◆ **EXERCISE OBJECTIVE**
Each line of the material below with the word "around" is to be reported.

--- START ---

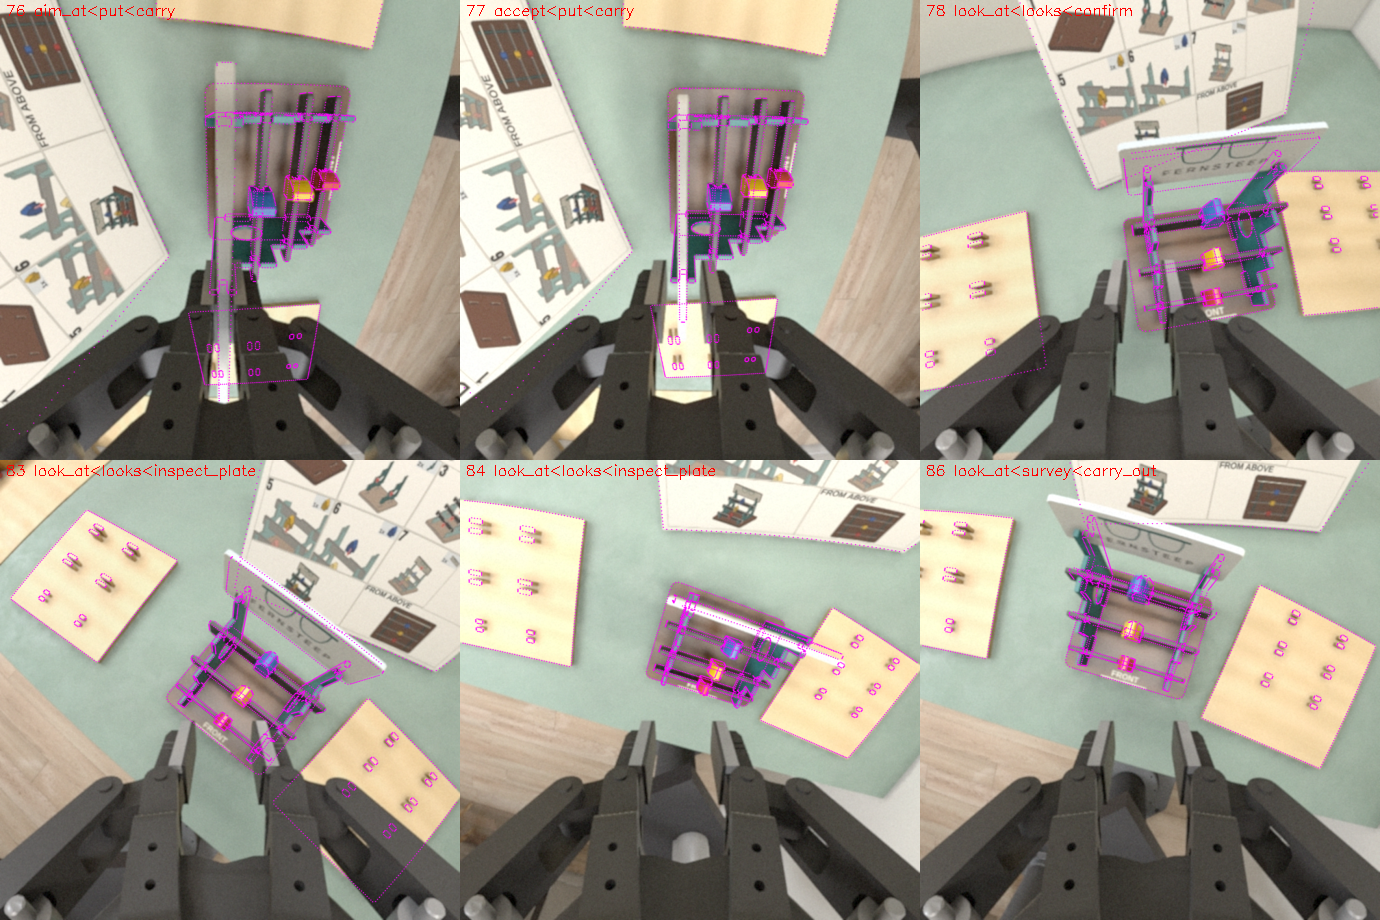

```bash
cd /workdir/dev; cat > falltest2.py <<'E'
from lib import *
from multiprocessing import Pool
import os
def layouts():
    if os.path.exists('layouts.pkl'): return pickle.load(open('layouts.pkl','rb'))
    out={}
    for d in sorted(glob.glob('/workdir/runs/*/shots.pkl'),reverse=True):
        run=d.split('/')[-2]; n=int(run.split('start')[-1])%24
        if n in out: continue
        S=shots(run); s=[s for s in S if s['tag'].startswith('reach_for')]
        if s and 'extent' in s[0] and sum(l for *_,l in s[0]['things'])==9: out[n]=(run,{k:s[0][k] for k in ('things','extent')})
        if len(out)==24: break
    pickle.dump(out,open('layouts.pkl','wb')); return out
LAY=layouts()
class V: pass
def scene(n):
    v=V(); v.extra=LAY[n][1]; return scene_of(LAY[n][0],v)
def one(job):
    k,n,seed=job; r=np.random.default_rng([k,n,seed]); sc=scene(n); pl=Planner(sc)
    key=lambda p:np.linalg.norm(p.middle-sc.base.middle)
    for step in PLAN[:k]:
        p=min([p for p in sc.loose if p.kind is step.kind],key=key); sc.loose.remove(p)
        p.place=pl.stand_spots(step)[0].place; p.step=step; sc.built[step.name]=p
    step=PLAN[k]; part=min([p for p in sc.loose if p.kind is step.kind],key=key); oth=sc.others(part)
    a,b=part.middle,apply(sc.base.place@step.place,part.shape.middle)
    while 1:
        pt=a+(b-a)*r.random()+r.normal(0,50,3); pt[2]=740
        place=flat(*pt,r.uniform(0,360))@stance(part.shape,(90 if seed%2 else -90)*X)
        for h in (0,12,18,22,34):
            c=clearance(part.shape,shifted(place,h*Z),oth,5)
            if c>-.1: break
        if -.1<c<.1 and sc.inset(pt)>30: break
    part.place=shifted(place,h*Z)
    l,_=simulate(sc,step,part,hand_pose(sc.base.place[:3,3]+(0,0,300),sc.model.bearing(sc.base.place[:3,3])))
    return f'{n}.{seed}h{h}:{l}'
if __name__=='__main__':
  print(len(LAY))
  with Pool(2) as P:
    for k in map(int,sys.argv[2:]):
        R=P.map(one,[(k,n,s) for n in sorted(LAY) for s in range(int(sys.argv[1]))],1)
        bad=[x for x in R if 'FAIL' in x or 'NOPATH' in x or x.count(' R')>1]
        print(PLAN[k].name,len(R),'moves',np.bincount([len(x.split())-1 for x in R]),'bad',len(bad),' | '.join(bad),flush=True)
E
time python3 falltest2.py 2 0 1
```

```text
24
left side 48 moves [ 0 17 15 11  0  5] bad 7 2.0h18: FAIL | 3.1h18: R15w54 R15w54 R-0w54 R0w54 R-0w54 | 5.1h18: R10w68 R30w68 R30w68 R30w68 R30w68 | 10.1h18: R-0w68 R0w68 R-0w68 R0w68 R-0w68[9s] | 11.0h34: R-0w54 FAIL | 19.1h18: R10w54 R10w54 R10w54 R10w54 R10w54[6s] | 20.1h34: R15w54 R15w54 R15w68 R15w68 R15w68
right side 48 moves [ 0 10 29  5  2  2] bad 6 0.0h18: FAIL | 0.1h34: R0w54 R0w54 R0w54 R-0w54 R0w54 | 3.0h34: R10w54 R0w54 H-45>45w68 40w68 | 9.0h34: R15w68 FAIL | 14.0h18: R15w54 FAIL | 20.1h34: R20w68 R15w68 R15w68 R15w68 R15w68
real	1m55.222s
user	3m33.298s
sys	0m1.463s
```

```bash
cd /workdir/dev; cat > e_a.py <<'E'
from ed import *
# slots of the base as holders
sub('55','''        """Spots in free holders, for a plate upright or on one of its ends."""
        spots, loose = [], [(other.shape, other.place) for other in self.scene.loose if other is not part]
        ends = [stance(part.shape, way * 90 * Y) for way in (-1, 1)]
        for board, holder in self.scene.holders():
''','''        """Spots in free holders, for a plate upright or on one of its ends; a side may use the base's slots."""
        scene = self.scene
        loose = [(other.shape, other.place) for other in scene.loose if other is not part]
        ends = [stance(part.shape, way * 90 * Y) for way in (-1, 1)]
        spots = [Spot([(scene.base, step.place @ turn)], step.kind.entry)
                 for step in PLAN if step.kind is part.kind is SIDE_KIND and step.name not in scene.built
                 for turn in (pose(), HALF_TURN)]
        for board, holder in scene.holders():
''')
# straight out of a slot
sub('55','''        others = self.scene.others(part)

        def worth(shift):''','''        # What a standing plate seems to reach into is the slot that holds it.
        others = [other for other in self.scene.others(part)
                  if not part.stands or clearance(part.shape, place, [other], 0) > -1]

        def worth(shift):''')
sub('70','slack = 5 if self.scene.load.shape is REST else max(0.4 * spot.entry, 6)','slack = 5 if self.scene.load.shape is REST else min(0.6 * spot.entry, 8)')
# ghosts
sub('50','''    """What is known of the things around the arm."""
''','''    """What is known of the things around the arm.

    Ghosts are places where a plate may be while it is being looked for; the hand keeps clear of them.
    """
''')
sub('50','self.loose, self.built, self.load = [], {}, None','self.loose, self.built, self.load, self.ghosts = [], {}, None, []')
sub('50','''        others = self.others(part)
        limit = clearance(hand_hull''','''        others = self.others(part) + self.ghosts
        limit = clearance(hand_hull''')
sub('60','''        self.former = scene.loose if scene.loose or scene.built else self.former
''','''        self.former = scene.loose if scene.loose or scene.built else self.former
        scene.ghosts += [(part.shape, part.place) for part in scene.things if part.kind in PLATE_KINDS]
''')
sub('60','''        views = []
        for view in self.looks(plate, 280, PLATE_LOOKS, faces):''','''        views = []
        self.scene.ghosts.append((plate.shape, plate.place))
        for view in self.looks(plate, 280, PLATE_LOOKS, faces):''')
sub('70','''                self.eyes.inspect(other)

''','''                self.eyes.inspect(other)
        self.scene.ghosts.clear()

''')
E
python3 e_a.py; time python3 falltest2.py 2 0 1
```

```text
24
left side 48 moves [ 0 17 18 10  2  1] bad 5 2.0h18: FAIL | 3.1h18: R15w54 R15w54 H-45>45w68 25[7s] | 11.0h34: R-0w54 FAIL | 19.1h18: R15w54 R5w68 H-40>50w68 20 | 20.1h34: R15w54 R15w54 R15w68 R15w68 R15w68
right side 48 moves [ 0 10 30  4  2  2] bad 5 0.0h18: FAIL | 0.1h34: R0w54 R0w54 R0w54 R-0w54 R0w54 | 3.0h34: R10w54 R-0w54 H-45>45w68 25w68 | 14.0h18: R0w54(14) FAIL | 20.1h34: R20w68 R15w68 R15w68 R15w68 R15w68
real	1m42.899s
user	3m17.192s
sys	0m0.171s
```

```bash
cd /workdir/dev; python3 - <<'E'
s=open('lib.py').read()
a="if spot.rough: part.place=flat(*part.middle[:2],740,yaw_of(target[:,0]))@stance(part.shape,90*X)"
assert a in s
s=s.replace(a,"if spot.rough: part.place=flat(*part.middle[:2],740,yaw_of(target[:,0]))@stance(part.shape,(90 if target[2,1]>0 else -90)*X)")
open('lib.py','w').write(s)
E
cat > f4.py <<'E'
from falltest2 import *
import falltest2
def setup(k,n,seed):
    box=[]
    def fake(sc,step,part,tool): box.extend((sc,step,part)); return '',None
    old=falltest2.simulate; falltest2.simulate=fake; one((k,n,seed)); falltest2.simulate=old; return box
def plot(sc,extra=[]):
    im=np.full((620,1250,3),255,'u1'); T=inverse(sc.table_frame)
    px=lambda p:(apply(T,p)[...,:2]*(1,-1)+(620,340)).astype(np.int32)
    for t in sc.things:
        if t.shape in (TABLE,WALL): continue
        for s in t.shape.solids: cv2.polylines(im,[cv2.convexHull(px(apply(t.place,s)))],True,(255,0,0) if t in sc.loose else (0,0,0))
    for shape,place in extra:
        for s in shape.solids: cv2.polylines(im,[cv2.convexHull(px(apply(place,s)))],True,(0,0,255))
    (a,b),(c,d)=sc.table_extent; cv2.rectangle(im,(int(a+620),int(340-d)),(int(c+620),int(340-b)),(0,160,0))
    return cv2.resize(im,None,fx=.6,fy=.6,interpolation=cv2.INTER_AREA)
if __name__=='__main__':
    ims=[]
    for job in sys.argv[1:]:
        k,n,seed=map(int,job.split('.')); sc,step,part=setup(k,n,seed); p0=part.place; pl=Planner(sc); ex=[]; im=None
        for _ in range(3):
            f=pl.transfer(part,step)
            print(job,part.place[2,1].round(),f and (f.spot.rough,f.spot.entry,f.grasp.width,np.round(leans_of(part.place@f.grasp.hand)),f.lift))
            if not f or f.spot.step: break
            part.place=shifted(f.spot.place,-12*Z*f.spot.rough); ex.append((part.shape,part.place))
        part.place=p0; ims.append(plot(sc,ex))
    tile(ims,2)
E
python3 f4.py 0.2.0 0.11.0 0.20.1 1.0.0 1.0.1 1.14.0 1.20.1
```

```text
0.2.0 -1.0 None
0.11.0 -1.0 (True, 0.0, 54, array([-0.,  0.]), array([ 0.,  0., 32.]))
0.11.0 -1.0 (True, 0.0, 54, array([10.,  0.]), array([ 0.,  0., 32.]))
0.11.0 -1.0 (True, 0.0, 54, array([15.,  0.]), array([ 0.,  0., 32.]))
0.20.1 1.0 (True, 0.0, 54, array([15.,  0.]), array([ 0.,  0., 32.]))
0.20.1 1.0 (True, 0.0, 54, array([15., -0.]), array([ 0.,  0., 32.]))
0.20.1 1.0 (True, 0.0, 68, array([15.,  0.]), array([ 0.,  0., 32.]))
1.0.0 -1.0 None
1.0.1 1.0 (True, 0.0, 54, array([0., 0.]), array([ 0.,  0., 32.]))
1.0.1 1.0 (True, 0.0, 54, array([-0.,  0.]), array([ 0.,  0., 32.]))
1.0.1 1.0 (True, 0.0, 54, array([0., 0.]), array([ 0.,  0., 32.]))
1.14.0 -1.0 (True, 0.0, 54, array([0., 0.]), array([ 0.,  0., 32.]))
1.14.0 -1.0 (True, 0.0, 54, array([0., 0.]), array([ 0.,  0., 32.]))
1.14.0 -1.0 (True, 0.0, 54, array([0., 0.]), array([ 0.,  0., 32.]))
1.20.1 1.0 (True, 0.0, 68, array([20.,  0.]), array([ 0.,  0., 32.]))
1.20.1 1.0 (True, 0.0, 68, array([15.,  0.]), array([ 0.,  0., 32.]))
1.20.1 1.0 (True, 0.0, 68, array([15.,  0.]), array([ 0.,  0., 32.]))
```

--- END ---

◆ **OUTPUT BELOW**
sub('50','''    """What is known of the things around the arm."""
''','''    """What is known of the things around the arm.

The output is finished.